A Guardian / Herald Scotland Book of the Year

‘A keeper of the artistic estate, a custodian of griefs and wonders’ Seamus Heaney

Winner of the 2017 PEN Pinter prize
Shortlisted for the 2017 Forward Prize

A Guardian / Herald Scotland Book of the Year

Winner of the 2017 PEN Pinter prize
Shortlisted for the 2017 Forward Prize


A remote townland in County Mayo, Carrigskeewaun has been for nearly fifty years Michael Longley’s home-from-home, his soul-landscape. Its lakes and mountains, wild animals and flowers, its moody seas and skies have for decades lit up his poetry. Now they overflow into Angel Hill, his exuberant new collection. In addition, Longley has been exploring Lochalsh in the Western Highlands where his daughter the painter Sarah Longley now lives with her family. She has opened up for him her own soul-landscape with its peculiar shapes and intense colours. In Angel Hill the imaginations of poet and painter intermingle and two exacting wildernesses productively overlap. Love poems and elegies and heart-rending reflections on the Great War and the Northern Irish Troubles add further weight to Michael Longley’s outstanding eleventh collection. Angel Hill will undoubtedly delight this great poet’s many admirers.

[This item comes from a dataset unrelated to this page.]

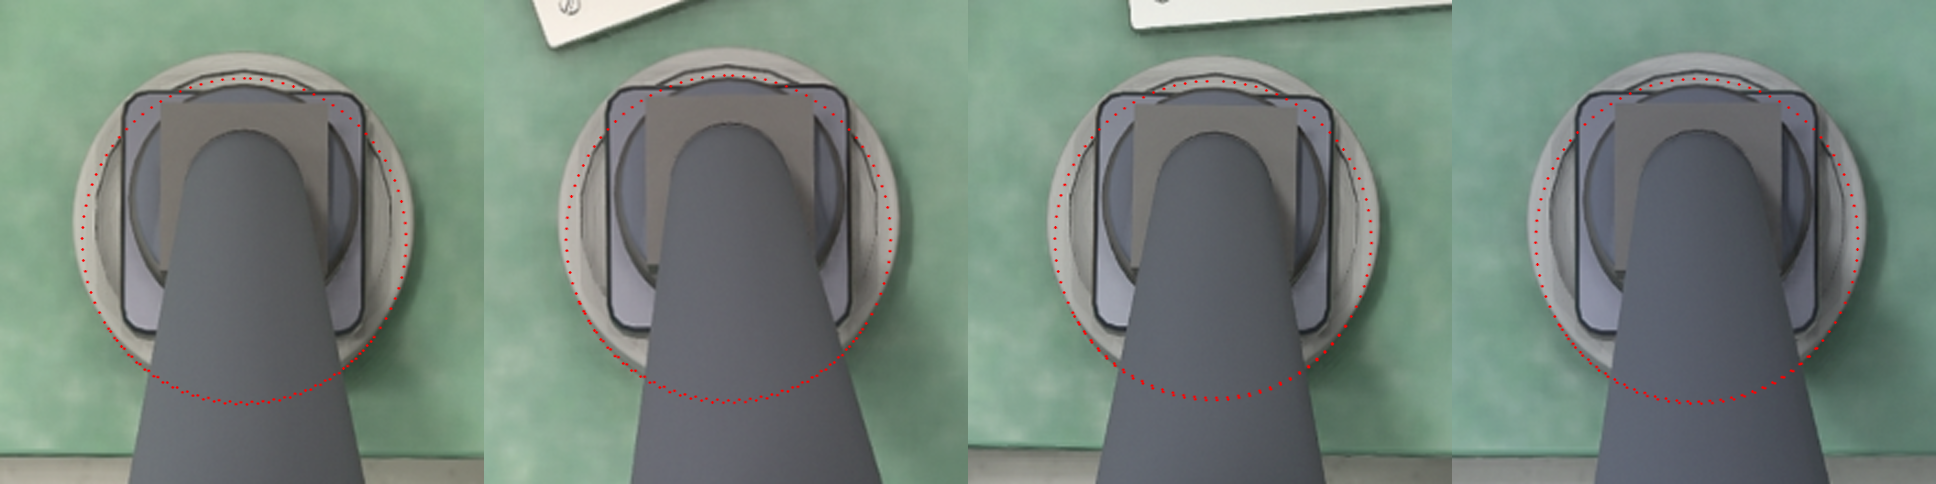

  • Published: 15 June 2017
  • ISBN: 9781911214083
  • Imprint: Jonathan Cape
  • Format: Trade Paperback
  • Pages: 80
  • RRP: $29.99

About the author

Michael Longley

Michael Longley has received many awards, among them the T.S. Eliot Prize, the Hawthornden Prize, the Irish Times Poetry Now Award, the American Ireland Fund Literary Award and the Griffin International Prize. His Collected Poems was published in 2006, and Sidelines: Selected Prose in 2017. In 2001 Longley received the Queen's Gold Medal for Poetry, and in 2003 the Wilfred Owen Award. He was appointed a CBE in 2010, and from 2007 to 2010 was Ireland Professor of Poetry. In 2017 he received the PEN Pinter Prize, and in 2018 the inaugural Yakamochi Medal. In 2015 he was made a Freeman of the City of Belfast, where he and his wife the critic Edna Longley live and work.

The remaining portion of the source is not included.